Black Rebel Motorcycle Club’s Wrong Creatures, which dropped in January 2018, has been five years in the making.
The record stays true to the sound that bassist, guitarist and singer Robert Been, guitarist, singer and harmonica player Peter Hayes and drummer Leah Shapiro have cultivated over seven previous albums. The music is straightforward, defined by entrancing drums and moaning guitars, without any shockers.
The Los Angeles-based trio, which will play from the album at the Ogden Theatre on February 15, did spend some time experimenting, if not radically shifting its sound. “King of Bones” is driven by industrial rhythm, “Haunt” is a Nick Cave-inspired murder ballad, and “Ninth Configuration” offers up hazy psychedelia.
Although fans have been eager for a new Black Rebel release over the past five years, it has been a busy — and harrowing — time for the band.
The group took time off in 2014 when Shapiro was diagnosed with Chiari malformations, a brain condition that causes problems with coordination and muscle strength, among other issues. She underwent brain surgery and had to relearn how to play the drums during her recovery.
Been and Hayes explored other musical avenues during that time, but when it came time to write Wrong Creatures, they focused on being what they had always been: a rock band. The album was written in two separate chunks; some of it was done before BRMC’s 2016 tour with Death From Above 1979, and the rest was completed after.
Been describes the writing process as both torturous and inspired.
“It was definitely us that took the time, that bled for it and fought for it, killed ourselves for it,” he says. “You get the credit for waiting and suffering through it, but it definitely wasn’t you that came up with the moment of clarity where it just sort of fell into place. That is some other sort of transmission coming through. Something much bigger or better than you, but you catch it because you waited long enough.”
Wrong Creatures was finished with help from veteran rock producer Nick Launay, who is well known for his work with artists such as Nick Cave and the Bad Seeds and the Yeah Yeah Yeahs. A lot of what Launay did as a producer was to keep Black Rebel Motorcycle Club out of its own way. “It struck me off guard at first, because usually producers bring in a concept to make it feel like they have a purpose,” Been says. “I thought it was really cool that he left the music in its most raw form.”
That aesthetic choice is something Been values — and it shines on Wrong Creatures.
“Something simple can be beautiful,” he notes. “It doesn’t have to be anything more than it is, which is where a lot of great rock and roll exists. I used to call it ‘uncomplicated sophistication.’ It’s this place where you feel it in this raw way, but it also hopefully goes somewhere deeper.”
His goal is to find the fewest number of words to “express an ocean of feelings.” But his process in discovering that simplicity is anything but simple. Battling with Hayes or Launay over a song is usually how Been figures out what he cares about.
“I’ll fight with Peter or our producer, Nick, and when that war happens, I learn more about how I actually feel about [a song] and where its flaws are and where its sweet points are,” Been says.
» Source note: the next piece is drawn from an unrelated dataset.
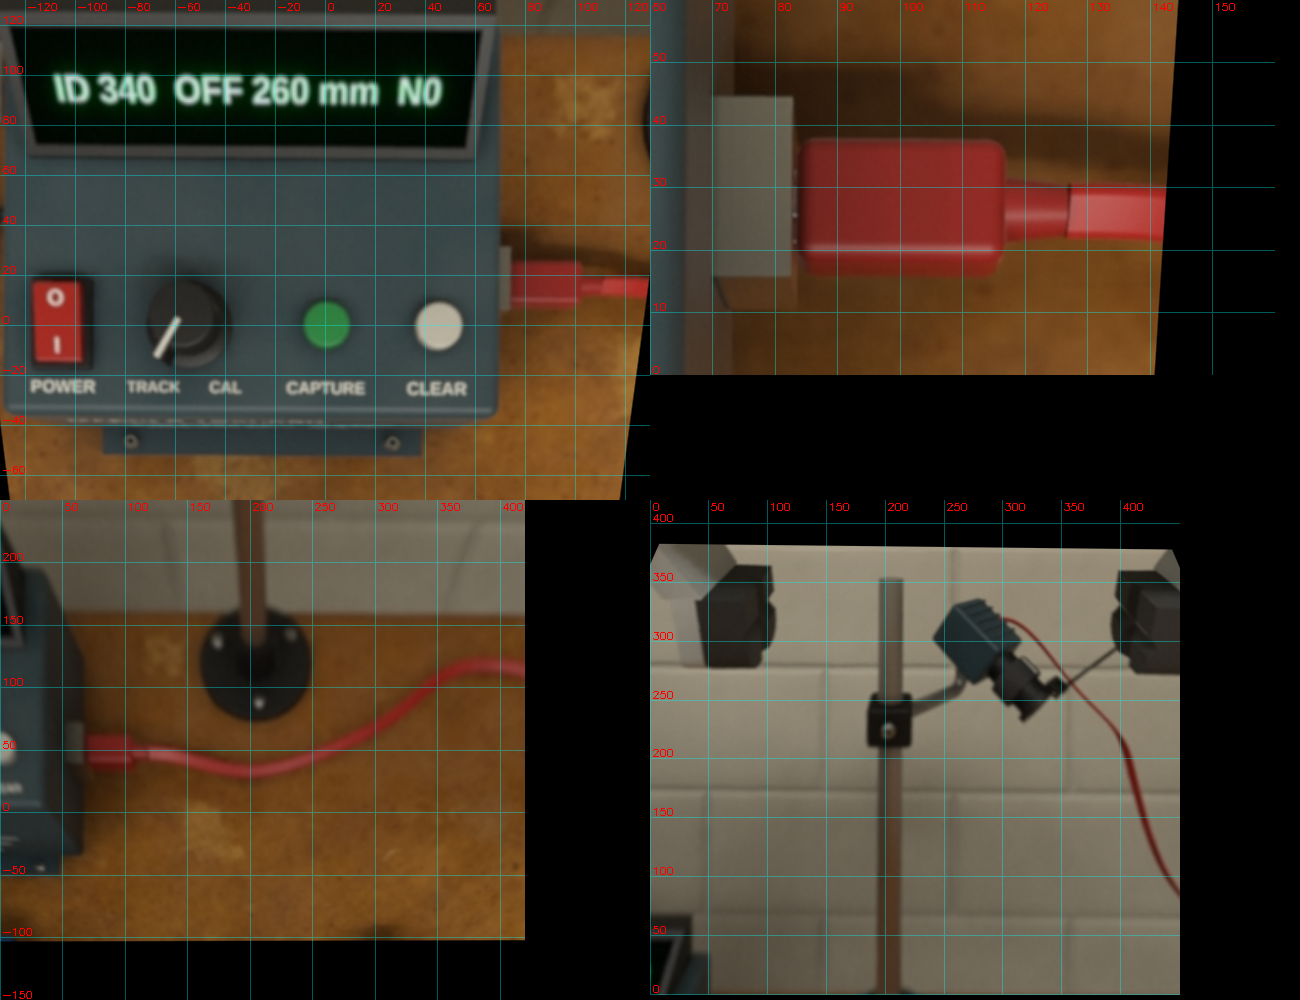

So after stomaching hard work, earning the reward and warring with bandmates and producers, the song is complete — and then a whole new set of neuroses comes creeping in.
“You almost have all the same insecurities and psychodramas in your head about a song as you do a relationship with someone you just fell in love with,” Been says. “Five minutes later, you want to run away with them, and then ten minutes later, you regret that. And then a few days later, you think maybe this is a huge mistake and they’re a horrible person and you should have never started this thing in the first place.”